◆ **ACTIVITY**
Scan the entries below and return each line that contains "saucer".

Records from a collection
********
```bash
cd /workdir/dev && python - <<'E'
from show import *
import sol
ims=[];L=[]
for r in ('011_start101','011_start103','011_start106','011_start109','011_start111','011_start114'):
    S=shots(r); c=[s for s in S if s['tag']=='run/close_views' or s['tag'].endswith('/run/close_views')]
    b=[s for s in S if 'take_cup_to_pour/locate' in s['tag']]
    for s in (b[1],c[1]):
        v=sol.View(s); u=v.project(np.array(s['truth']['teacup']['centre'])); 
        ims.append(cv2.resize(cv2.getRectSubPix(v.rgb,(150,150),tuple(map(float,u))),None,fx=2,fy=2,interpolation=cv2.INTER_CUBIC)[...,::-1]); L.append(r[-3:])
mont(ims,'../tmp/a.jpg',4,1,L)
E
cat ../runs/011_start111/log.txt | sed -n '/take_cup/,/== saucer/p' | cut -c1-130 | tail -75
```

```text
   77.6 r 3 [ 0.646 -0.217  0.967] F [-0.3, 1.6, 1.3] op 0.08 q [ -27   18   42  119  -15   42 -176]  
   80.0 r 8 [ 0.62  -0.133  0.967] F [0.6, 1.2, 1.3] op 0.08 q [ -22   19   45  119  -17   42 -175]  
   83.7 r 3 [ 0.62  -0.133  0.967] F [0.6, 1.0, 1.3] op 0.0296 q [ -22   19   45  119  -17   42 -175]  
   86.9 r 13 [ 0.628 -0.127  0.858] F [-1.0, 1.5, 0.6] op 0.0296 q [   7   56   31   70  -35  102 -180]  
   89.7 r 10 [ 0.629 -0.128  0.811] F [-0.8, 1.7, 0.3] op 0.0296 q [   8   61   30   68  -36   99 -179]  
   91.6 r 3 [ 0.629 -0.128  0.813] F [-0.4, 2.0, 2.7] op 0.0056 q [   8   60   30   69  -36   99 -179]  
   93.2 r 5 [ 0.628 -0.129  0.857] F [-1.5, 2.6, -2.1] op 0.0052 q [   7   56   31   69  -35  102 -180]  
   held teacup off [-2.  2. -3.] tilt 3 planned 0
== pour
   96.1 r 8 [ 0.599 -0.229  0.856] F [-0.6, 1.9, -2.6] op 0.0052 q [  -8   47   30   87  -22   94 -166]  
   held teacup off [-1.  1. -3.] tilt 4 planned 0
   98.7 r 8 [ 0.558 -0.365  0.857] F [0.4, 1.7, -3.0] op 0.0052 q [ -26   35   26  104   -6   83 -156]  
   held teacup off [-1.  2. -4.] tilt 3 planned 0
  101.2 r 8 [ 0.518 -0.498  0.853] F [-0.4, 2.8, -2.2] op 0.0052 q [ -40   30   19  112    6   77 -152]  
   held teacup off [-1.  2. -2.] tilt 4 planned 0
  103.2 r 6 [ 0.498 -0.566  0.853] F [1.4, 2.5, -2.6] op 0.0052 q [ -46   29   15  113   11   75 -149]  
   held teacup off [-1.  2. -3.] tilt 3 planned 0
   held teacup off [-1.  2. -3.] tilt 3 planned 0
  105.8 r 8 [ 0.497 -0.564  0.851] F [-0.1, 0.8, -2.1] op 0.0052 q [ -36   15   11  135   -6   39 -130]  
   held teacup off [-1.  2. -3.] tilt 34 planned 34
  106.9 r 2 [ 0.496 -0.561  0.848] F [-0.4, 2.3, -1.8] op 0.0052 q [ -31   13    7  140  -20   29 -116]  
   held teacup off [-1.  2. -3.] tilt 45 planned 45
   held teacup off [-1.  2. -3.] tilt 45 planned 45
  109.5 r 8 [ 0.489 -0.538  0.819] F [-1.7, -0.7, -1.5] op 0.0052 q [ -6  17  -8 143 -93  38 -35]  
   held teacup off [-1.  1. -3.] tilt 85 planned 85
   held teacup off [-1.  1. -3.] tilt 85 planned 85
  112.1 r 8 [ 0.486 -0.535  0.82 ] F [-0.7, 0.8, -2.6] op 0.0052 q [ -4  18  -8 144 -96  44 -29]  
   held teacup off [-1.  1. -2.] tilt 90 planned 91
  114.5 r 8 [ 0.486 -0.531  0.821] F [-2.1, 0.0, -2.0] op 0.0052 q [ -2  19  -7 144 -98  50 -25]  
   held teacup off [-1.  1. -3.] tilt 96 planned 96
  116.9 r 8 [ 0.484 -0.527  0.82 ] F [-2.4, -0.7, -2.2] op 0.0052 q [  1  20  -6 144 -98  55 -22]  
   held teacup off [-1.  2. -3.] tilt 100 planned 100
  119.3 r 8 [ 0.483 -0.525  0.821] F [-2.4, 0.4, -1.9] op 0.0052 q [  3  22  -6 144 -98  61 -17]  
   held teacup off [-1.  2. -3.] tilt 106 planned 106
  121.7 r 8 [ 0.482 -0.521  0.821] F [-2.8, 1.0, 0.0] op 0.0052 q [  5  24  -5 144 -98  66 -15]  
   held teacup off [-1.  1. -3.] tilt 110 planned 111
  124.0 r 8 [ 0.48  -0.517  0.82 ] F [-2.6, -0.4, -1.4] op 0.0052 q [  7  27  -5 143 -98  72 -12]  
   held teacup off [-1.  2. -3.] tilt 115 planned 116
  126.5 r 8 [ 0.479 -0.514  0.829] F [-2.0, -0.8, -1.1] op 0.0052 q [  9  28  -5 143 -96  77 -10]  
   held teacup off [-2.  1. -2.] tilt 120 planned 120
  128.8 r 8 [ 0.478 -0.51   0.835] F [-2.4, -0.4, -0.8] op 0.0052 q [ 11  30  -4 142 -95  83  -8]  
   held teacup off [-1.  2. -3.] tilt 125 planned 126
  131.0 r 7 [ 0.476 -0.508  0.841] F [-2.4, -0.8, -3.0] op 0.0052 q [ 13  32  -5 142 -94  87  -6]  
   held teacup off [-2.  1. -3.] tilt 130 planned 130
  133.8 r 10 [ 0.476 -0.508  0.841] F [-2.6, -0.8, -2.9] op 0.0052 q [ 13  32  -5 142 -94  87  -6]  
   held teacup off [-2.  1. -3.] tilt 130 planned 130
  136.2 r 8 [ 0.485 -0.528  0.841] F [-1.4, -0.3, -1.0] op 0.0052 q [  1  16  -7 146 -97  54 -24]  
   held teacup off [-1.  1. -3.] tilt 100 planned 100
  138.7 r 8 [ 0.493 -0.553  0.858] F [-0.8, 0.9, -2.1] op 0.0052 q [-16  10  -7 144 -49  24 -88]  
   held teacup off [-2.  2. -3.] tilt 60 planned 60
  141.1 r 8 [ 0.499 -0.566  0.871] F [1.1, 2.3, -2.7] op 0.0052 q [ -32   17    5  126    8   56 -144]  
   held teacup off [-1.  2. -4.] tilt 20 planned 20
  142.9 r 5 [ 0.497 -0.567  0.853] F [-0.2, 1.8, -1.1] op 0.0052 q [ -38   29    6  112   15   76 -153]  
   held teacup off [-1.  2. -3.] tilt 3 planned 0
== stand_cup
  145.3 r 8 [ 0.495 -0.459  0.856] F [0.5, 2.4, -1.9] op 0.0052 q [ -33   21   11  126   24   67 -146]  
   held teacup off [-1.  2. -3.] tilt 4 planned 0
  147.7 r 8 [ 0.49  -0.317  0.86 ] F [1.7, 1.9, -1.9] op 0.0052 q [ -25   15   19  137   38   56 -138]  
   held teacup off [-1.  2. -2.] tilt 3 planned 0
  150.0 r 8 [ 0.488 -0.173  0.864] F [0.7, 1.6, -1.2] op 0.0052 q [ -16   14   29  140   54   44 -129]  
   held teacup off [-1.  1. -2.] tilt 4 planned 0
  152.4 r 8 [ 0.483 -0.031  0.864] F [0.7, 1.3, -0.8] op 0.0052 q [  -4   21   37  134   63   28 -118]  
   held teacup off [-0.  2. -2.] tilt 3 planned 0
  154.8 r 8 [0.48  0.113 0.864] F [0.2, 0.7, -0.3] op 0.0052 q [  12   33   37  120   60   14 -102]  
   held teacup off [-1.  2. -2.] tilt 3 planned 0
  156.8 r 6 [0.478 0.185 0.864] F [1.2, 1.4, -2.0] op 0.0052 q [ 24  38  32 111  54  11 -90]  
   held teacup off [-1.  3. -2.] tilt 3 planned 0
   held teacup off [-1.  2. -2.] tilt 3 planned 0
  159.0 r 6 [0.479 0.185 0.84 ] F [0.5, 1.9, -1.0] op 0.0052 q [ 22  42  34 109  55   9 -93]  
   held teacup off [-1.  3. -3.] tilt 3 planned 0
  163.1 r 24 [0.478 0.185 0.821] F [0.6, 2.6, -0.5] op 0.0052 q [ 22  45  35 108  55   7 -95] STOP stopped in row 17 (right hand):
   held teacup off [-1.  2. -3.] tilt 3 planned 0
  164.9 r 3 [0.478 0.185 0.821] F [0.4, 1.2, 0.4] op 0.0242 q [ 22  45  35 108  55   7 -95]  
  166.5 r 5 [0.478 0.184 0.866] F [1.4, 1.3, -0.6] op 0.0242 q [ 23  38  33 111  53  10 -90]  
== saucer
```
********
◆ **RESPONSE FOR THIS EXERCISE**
cat ../runs/011_start111/log.txt | sed -n '/take_cup/,/== saucer/p' | cut -c1-130 | tail -75
== saucer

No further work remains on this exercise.